There is this book. It’s called Hearing and Writing Music: Professional Training for Today’s Musician (2nd Edition). Anastacia, if you’re reading this, I highly recommend. This opens entirely new dimensions, and so unassumingly. I got stuck on one of the first sections, dedicated to Resonance, and can’t seem to move forward. I just want to stay there, in Resonance, for ever.

Ron Gorow, the author of the book, writes this, “Every human recognizes the harmony that is a product of natural resonance. The human body responds sympathetically, so we actually feel music physically as well as emotionally. This simple fact, this gift of nature, provides pleasure when listening to music.”

Each instrument matches the sound vibrations of the tones produced, thereby enhancing and enriching the auditory experience. The way I understand it, the human body, as a receptor of sound, or a producer of it, vibrates as well. When we perceive sound vibrations, our body physically vibrates, “responding sympathetically”, and we experience a real, physical pleasure as the music literally moves through us.

I would venture to say that perfect resonance is achieved when a human voice sings with other voices, when the bodies vibrate at the same rate.

Gorow goes on to say, “Anyone who has played in an orchestra or sung in a choir has experienced the thrilling sensation of resonance. It is not only auditory; it is felt through the entire body…” As someone who’s been fortunate to have done both, I can attest to that claim. There’s nothing more powerful than blasting on your violin Mendelssohn’s Elijah, or bellowing out Handel’s Hallelujah Chorus. Your feel it in your gut. Your hands begin to shake. You sort of want to cry.

Still, if there is one musical dream I hold fast to, it is to be able to sing in a choir Rachmaninoff’s Vespers.

When those voices sound sublime and surreal out of the mire of mundane tedium, you are lifted up and your breath is cut short. You feel as if something divine is moving through you, in you, as you sing along, resonating with the unseen voices surrounding you. It is both physical and metaphysical, tangible and spiritual. It is pure good. It is joy. And I am, at these moments, overwhelmed with gratitude to God who has given us “this gift of nature”; voices with which to resonate with Him . He has given us ways in which we can experience Him even if we do not believe in him.
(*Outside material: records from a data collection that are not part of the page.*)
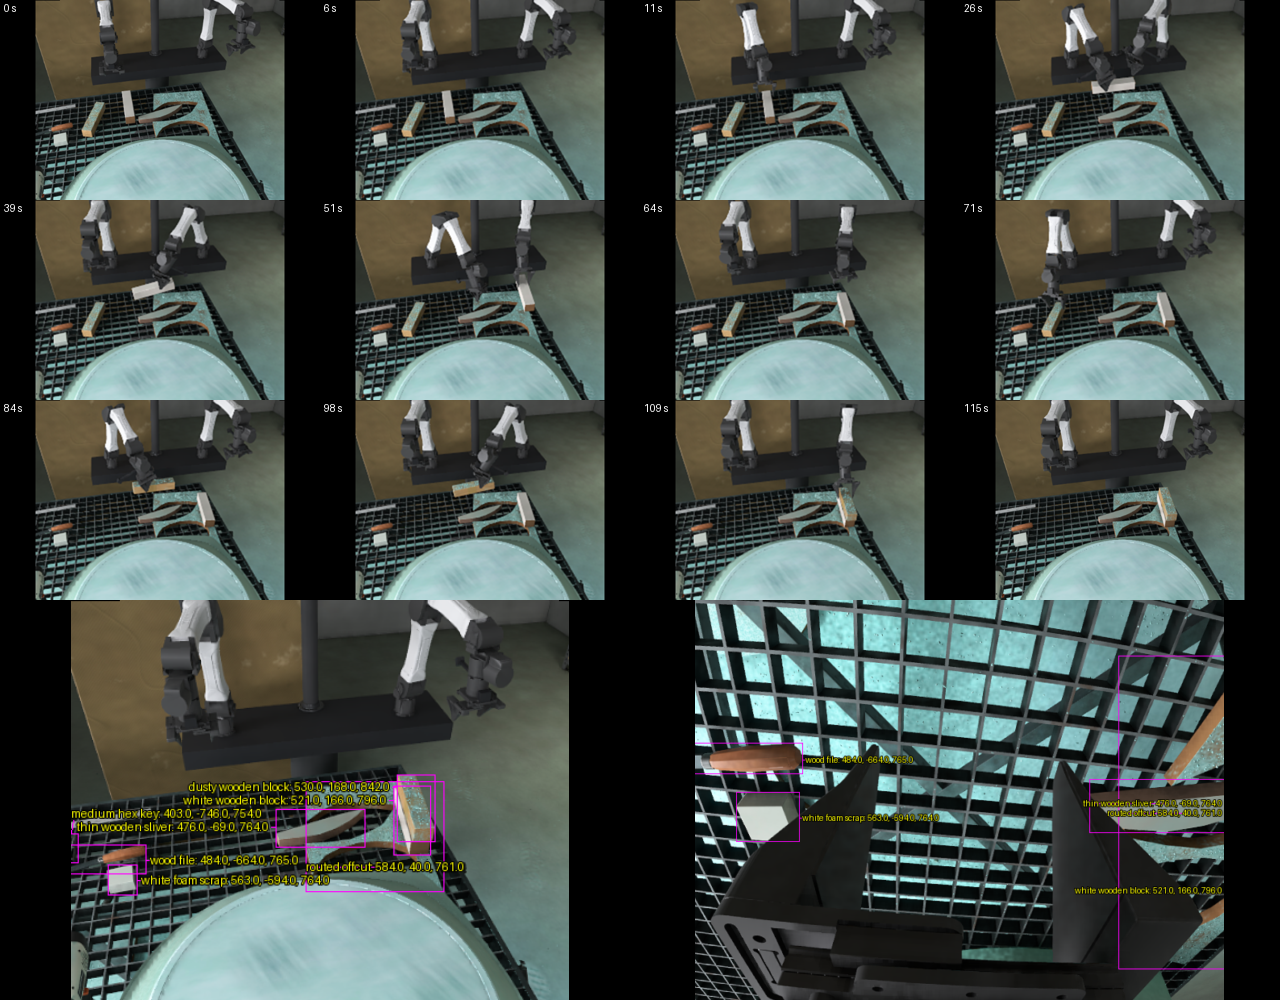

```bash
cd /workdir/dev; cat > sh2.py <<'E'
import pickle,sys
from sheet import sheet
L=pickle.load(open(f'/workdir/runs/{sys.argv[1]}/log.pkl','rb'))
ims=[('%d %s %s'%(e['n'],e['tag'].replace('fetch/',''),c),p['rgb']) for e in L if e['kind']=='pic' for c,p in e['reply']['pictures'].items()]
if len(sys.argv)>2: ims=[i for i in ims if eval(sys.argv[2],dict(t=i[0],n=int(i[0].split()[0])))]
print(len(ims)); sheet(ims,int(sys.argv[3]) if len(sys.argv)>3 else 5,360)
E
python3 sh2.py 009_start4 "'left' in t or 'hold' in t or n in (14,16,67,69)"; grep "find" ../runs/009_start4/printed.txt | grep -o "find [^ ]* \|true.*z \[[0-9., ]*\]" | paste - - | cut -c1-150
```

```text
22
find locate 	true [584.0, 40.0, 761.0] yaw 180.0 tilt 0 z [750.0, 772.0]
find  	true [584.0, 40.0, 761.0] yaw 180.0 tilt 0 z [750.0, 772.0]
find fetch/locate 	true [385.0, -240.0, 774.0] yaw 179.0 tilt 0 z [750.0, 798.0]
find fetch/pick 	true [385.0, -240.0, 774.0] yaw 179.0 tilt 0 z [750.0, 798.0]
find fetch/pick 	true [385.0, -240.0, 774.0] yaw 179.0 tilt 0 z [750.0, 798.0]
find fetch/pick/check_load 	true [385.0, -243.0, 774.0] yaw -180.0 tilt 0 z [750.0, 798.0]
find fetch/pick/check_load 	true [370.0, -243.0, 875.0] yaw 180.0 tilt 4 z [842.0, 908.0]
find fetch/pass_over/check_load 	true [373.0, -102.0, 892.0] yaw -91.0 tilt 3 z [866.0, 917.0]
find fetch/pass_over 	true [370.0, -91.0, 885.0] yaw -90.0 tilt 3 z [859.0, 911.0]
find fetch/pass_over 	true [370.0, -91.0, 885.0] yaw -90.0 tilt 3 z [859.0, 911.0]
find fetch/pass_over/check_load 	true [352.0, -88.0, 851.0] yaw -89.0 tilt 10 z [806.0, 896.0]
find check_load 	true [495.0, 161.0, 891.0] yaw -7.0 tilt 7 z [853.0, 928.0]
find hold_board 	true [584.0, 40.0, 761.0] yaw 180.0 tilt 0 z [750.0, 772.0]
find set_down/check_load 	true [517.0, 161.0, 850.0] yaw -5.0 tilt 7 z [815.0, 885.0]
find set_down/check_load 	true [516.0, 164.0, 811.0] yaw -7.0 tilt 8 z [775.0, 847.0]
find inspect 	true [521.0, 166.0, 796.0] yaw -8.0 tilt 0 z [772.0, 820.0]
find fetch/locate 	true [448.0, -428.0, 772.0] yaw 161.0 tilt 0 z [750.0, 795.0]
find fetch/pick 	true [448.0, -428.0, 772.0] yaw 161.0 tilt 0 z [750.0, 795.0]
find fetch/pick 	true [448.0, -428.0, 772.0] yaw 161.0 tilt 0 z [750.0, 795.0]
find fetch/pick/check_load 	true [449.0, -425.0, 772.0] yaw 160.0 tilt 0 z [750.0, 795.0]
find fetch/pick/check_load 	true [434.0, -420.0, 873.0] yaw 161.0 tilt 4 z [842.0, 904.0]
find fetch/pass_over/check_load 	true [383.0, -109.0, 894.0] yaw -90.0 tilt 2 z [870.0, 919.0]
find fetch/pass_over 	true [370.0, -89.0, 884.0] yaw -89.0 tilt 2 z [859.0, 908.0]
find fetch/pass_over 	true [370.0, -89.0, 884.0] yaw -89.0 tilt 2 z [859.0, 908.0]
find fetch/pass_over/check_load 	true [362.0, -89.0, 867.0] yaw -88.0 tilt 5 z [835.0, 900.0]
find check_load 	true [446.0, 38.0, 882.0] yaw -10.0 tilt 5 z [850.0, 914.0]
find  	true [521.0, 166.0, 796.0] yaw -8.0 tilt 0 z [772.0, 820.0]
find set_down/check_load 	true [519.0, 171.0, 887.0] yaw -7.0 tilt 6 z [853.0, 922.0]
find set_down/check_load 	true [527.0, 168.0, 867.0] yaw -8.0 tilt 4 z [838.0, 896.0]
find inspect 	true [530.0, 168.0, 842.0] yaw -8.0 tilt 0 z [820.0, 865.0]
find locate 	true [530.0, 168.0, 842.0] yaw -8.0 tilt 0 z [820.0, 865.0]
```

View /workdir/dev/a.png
There is other music and art that create for me a spiritual experience: select compositions by the Russian reggae band, 5’nizza, the Christian death metal band Believer, Ella Fitzgerald, especially in combination with Louie Armstrong, and Pieter Bruegel’s Winter Landscape with a Bird Trap. What is the common denominator? Couldn’t tell you. I see courageous creativity, honesty, pure talent, pure heart, and something of the eternal, respectively. Of course, this is subjective. But then again, worship always is.